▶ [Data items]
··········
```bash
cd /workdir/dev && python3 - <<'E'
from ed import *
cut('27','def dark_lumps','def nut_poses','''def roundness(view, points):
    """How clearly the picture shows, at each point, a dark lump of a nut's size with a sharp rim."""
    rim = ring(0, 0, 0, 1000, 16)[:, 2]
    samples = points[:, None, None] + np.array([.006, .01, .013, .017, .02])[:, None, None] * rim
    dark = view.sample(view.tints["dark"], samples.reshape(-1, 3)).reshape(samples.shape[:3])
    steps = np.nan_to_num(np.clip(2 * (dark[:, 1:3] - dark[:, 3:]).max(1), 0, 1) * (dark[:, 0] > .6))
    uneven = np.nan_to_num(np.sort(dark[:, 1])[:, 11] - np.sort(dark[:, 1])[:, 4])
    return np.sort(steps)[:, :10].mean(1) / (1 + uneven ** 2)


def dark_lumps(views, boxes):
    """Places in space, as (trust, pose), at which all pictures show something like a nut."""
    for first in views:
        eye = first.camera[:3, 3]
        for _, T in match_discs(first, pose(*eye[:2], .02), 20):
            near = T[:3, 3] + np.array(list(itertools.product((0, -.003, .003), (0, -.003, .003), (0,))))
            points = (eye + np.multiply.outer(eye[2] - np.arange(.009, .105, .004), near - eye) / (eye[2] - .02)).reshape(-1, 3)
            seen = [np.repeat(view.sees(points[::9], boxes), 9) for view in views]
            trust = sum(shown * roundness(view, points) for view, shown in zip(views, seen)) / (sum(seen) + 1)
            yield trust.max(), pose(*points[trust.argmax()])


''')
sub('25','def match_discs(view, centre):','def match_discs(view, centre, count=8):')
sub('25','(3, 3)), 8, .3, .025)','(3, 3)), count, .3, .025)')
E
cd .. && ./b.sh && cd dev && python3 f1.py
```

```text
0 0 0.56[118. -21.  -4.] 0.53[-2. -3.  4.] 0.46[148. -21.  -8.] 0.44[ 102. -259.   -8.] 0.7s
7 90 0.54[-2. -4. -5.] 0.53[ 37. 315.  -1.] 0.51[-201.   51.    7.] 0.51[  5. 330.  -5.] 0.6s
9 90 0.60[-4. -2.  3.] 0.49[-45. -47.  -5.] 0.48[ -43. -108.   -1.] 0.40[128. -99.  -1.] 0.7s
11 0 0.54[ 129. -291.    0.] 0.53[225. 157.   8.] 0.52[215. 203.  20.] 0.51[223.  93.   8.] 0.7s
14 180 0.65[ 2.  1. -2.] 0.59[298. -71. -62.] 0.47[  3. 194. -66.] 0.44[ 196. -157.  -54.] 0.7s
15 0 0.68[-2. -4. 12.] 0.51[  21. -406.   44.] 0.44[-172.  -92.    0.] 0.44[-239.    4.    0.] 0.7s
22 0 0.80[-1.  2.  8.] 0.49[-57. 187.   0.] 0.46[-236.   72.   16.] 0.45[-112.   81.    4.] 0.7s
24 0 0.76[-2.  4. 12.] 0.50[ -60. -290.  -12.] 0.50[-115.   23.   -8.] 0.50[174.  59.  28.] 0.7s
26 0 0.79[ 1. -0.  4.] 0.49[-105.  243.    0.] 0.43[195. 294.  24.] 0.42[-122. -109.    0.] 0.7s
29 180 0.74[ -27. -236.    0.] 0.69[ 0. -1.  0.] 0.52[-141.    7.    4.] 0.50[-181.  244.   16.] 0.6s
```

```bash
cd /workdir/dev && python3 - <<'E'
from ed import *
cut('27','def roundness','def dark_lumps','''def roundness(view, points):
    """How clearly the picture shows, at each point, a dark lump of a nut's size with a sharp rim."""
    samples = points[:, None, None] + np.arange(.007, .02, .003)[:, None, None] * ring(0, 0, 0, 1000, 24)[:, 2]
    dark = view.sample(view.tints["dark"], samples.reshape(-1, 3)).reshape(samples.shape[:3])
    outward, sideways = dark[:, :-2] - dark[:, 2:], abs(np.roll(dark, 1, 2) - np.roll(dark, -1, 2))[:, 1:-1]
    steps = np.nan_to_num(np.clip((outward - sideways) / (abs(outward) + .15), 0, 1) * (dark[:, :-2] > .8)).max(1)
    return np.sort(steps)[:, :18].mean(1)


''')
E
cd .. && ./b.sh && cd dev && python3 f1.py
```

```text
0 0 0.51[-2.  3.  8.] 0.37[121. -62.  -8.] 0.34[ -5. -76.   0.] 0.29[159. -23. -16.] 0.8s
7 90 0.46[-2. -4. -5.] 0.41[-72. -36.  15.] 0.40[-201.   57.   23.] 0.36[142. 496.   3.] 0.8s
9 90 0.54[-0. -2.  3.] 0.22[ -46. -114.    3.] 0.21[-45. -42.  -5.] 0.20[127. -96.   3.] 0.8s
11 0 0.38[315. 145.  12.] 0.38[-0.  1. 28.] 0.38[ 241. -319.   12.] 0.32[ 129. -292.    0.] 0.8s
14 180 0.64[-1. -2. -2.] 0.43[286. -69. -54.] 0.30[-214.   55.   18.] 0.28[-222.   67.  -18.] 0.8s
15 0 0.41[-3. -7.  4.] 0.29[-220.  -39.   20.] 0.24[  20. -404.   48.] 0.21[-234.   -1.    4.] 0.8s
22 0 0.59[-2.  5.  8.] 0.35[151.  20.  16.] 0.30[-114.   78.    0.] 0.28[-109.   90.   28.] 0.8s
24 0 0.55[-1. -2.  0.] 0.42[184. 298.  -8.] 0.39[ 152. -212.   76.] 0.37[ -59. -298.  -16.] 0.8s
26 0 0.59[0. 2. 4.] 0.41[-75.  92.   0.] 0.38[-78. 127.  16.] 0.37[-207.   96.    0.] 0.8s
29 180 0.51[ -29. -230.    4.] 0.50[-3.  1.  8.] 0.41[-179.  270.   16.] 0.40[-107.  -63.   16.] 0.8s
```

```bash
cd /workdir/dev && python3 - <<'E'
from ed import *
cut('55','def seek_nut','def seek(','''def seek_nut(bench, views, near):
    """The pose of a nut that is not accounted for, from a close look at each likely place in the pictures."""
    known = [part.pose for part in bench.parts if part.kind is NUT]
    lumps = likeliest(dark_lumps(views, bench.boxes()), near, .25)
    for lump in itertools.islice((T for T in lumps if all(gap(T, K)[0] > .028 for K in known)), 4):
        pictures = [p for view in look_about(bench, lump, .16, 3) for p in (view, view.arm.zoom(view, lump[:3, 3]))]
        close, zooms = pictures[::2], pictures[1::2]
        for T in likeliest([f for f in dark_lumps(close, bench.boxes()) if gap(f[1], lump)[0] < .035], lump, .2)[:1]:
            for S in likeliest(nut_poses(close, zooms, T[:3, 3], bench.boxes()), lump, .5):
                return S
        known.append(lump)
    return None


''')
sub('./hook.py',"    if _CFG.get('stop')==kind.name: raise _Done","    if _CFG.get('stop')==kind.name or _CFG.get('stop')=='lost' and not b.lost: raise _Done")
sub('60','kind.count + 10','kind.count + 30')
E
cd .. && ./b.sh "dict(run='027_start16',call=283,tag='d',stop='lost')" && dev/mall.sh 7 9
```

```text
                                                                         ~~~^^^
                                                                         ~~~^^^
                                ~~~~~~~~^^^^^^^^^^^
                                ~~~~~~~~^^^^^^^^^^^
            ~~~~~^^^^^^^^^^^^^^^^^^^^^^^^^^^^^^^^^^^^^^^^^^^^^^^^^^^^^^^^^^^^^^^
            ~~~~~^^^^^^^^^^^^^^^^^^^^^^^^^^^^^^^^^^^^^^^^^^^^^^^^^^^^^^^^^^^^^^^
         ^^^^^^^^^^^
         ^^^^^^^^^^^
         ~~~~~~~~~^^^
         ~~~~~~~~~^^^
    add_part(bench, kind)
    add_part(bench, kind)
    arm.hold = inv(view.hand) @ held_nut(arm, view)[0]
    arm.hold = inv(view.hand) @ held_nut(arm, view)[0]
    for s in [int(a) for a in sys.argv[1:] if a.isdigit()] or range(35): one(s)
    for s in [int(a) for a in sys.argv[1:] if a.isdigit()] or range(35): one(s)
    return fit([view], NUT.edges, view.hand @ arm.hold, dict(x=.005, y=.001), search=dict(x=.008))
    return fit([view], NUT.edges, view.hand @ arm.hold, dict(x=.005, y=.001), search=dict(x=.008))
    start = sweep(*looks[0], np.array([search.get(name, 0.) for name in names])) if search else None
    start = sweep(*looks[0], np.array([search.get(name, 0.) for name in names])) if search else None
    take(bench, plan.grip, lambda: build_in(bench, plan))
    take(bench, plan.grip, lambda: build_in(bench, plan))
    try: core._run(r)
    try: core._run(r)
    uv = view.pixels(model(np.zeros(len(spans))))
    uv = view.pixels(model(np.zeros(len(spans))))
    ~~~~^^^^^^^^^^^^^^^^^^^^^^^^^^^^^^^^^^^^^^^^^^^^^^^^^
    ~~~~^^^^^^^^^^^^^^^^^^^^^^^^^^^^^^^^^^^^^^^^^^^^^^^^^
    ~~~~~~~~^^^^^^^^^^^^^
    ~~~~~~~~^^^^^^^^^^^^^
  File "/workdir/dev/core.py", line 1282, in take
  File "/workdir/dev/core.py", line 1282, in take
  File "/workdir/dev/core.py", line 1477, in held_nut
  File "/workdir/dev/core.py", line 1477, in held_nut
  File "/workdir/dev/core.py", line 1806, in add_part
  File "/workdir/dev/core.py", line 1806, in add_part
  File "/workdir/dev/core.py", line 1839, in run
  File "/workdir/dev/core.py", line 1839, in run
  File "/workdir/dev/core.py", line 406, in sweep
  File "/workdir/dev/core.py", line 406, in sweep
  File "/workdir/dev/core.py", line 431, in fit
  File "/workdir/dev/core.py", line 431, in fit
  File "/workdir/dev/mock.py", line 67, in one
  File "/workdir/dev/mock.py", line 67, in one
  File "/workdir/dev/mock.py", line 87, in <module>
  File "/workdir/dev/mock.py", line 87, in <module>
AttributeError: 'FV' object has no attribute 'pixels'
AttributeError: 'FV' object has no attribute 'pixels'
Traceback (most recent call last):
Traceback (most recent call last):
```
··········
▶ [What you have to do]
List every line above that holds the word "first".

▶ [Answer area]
    for first in views:
        eye = first.camera[:3, 3]
        for _, T in match_discs(first, pose(*eye[:2], .02), 20):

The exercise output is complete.